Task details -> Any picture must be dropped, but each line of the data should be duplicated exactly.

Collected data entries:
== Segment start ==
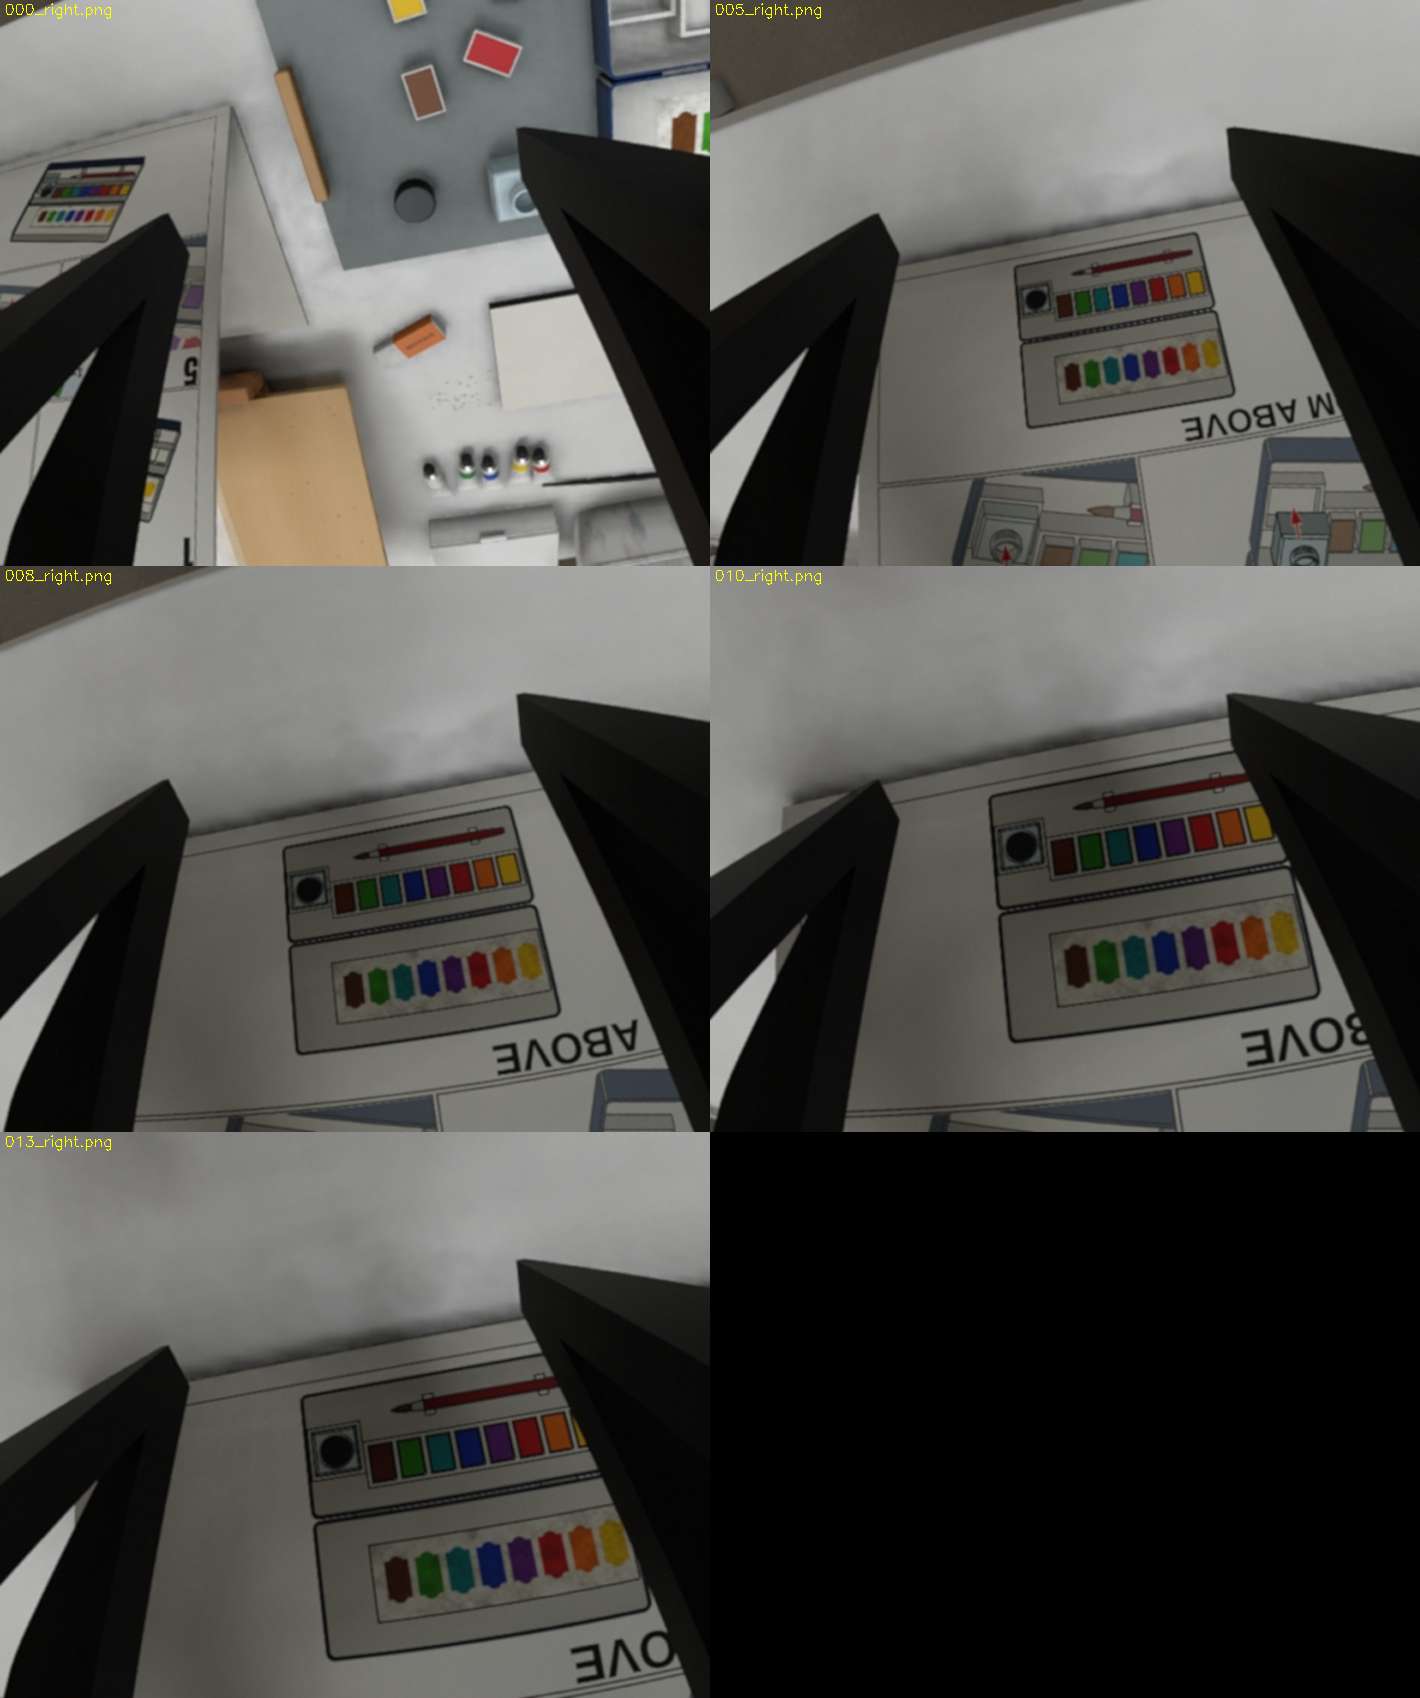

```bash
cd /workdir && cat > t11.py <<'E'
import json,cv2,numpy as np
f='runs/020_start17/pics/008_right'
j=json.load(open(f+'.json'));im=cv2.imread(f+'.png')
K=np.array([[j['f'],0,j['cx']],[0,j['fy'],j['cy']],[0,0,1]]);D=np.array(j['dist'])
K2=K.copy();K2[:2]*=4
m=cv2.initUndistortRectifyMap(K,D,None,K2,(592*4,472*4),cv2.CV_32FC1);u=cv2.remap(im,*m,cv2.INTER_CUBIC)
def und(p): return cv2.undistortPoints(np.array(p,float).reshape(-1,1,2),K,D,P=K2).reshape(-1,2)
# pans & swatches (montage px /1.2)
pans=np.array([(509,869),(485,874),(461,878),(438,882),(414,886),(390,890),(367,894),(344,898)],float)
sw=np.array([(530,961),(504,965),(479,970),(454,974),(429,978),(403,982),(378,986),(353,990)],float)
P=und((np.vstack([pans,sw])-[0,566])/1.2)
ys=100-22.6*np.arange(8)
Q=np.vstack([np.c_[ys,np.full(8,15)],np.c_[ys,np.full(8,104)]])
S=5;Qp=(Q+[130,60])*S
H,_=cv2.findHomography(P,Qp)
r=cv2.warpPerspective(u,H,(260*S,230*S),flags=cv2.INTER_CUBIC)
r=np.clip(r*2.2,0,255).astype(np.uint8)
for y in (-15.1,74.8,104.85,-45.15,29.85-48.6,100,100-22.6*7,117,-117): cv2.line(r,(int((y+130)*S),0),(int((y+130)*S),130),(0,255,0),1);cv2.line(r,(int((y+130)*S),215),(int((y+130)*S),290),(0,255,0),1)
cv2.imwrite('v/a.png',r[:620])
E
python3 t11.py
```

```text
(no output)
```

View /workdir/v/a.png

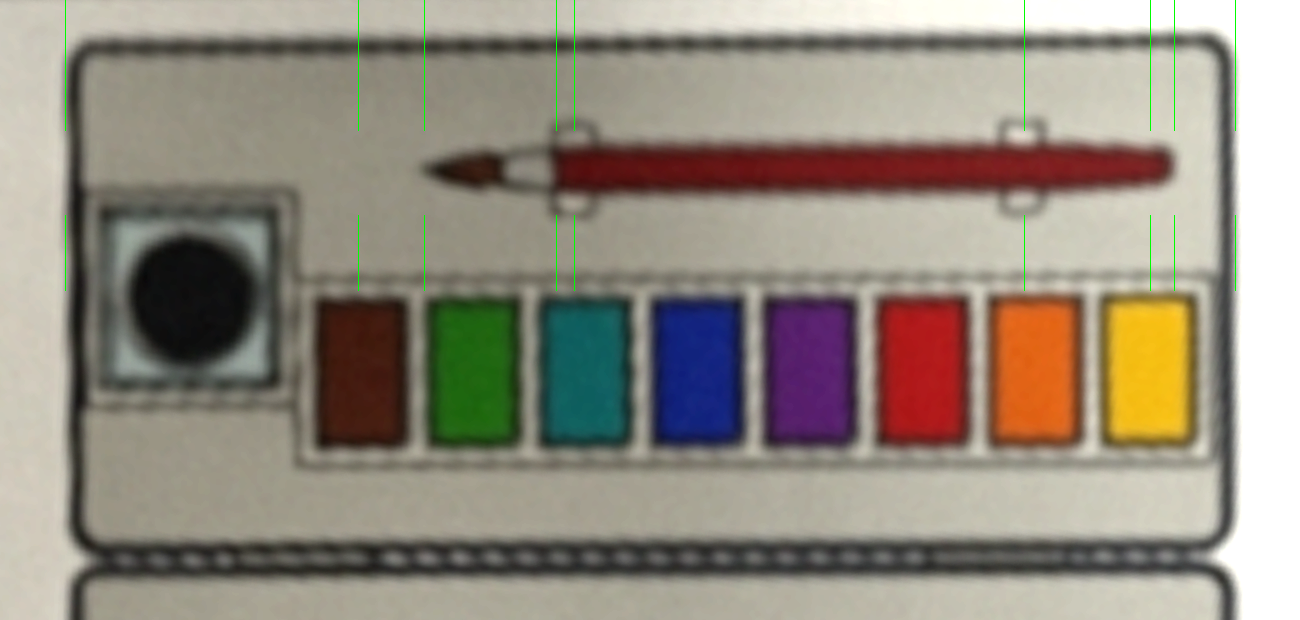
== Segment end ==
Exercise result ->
```bash
cd /workdir && cat > t11.py <<'E'
import json,cv2,numpy as np
f='runs/020_start17/pics/008_right'
j=json.load(open(f+'.json'));im=cv2.imread(f+'.png')
K=np.array([[j['f'],0,j['cx']],[0,j['fy'],j['cy']],[0,0,1]]);D=np.array(j['dist'])
K2=K.copy();K2[:2]*=4
m=cv2.initUndistortRectifyMap(K,D,None,K2,(592*4,472*4),cv2.CV_32FC1);u=cv2.remap(im,*m,cv2.INTER_CUBIC)
def und(p): return cv2.undistortPoints(np.array(p,float).reshape(-1,1,2),K,D,P=K2).reshape(-1,2)
# pans & swatches (montage px /1.2)
pans=np.array([(509,869),(485,874),(461,878),(438,882),(414,886),(390,890),(367,894),(344,898)],float)
sw=np.array([(530,961),(504,965),(479,970),(454,974),(429,978),(403,982),(378,986),(353,990)],float)
P=und((np.vstack([pans,sw])-[0,566])/1.2)
ys=100-22.6*np.arange(8)
Q=np.vstack([np.c_[ys,np.full(8,15)],np.c_[ys,np.full(8,104)]])
S=5;Qp=(Q+[130,60])*S
H,_=cv2.findHomography(P,Qp)
r=cv2.warpPerspective(u,H,(260*S,230*S),flags=cv2.INTER_CUBIC)
r=np.clip(r*2.2,0,255).astype(np.uint8)
for y in (-15.1,74.8,104.85,-45.15,29.85-48.6,100,100-22.6*7,117,-117): cv2.line(r,(int((y+130)*S),0),(int((y+130)*S),130),(0,255,0),1);cv2.line(r,(int((y+130)*S),215),(int((y+130)*S),290),(0,255,0),1)
cv2.imwrite('v/a.png',r[:620])
E
python3 t11.py
```

```text
(no output)
```

View /workdir/v/a.png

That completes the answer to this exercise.